A very informal blog...

I have just finished reading the article, “Why the Future Doesn’t Need Us” and I have to say that I was struck by many of Joy’s arguments for caution and public awareness in the expansion and application of the technologies (robotics, genetic engineering and nanotechnology) that are evolving in our universities, laboratories and corporate research facilities throughout the world. I found his insights fascinating and a bit frightening.

But what I kept thinking about as I read his article was that while we have feared nuclear attack, when the attacks came - it was stateless terrorists in airplanes. Even in Iraq – one of the most lethal weapons that soldiers face are improvised explosive devices (pipe bombs and similar devices). While we fear bio-attacks - it is drug-resistant tuberculosis, MRSA (staph infections), AIDS, and rapidly rising rates of diabetes that are taking marked tolls on our population, both young and old. We fear cloned meat and genetically modified foods because of what they might do to us personally– when in reality we are radically eliminating bio-diversity - making it more likely that a simple parasite or bacteria could wipe out an entire homogenized breed of cattle or field of genetically-identical corn.
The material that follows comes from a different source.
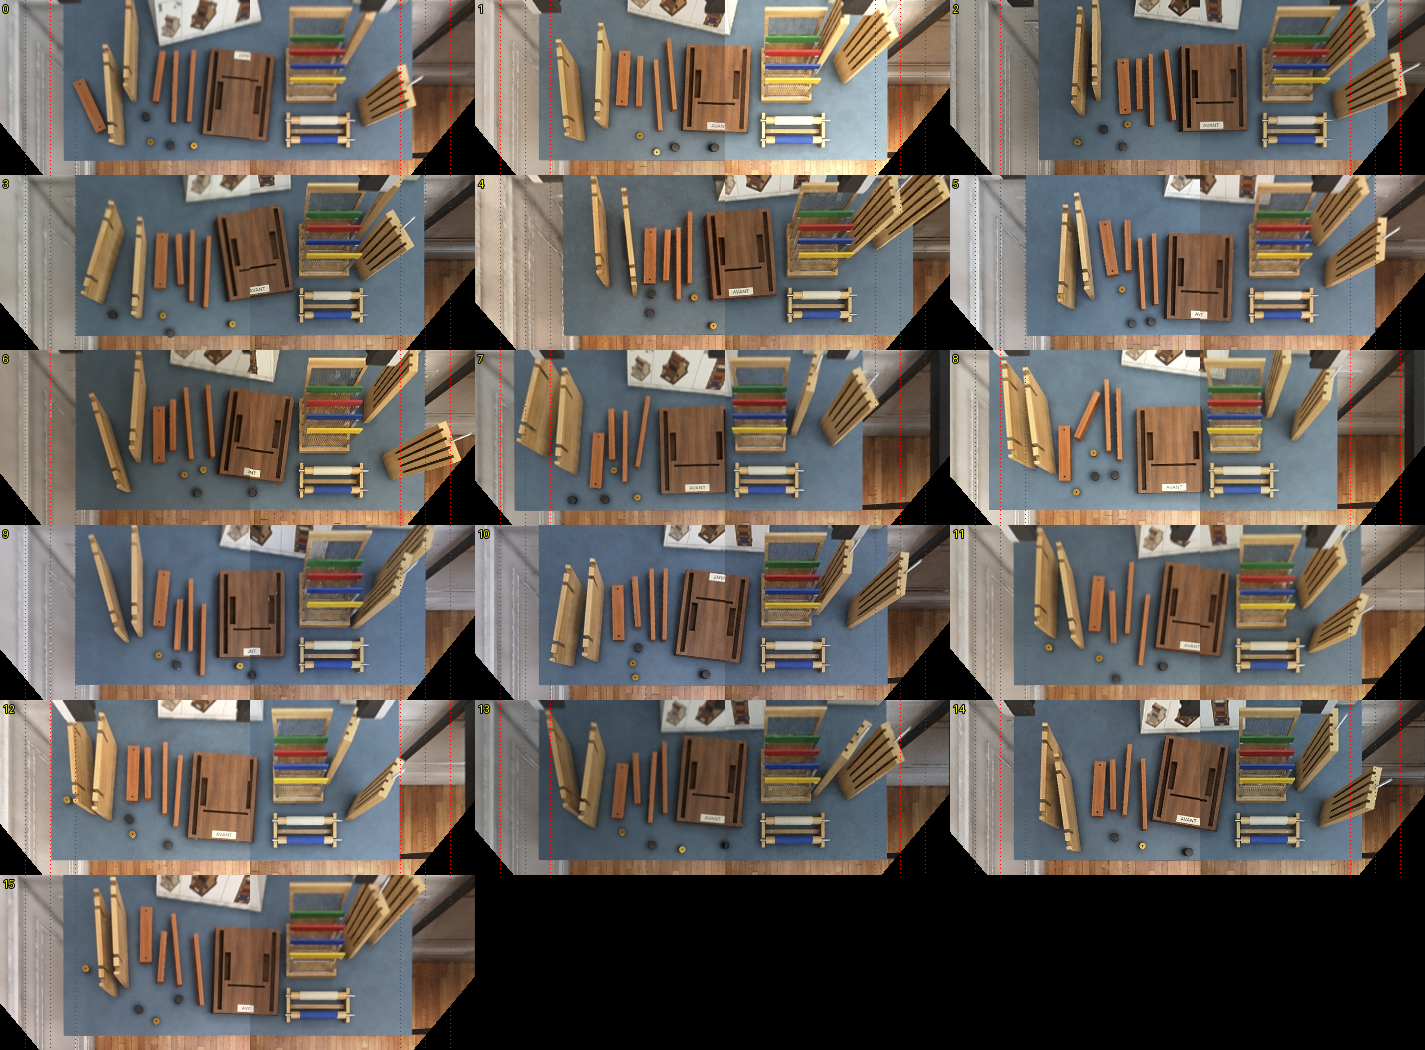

Technology can be viewed as both a boon and a potential threat to society/humanity as Joy explores throughout his article. But the reality still remains that we haven’t even mastered the threats which are decidedly low-tech; bugs (viruses) and weapons that have been around for generations. I’d hate to think that we (as a society) would fear and/or legislate against these radically new technological advances and be wiped out by a simple flu-bug or a horrible staph infection.

Some links of interest:

Regarding MRSA infections:

http://www.nytimes.com/2007/11/20/opinion/20tue2.html?_r=1&scp=5&sq=MRSA&st=nyt&oref=slogin

Regarding biodiversity in our food:

http://well.blogs.nytimes.com/2008/01/17/an-omnivore-defends-real-food/?scp=2-b&sq=Michael+Pollan&st=nyt

A little of both:

http://www.nytimes.com/2007/12/16/magazine/16wwln-lede-t.html

*As a side-note, I loved that Joy referred to the “prime directive” from the Star Trek series – as I’ve been reading Twain, I have found that I keep thinking the worst of Hank in part because he has been meddling and directly affecting and changing this society (Arthur’s court) which is so directly against the “prime directive.”

1 comment:

Adam Johns said...

In his great short history of medicine Blood and Guts Roy Porter provides a hilarious quote from a surgeon general of the U.S. some time in the 1960s, claiming that the book of infectious disease was closed, and that we had won. Which doesn't mean that we don't simultaneously face more exotic medical threats - but it may well be antibiotic-resistant tuberculosis which ultimately does us all in.

Anyway, I think that at least relates to what you were saying...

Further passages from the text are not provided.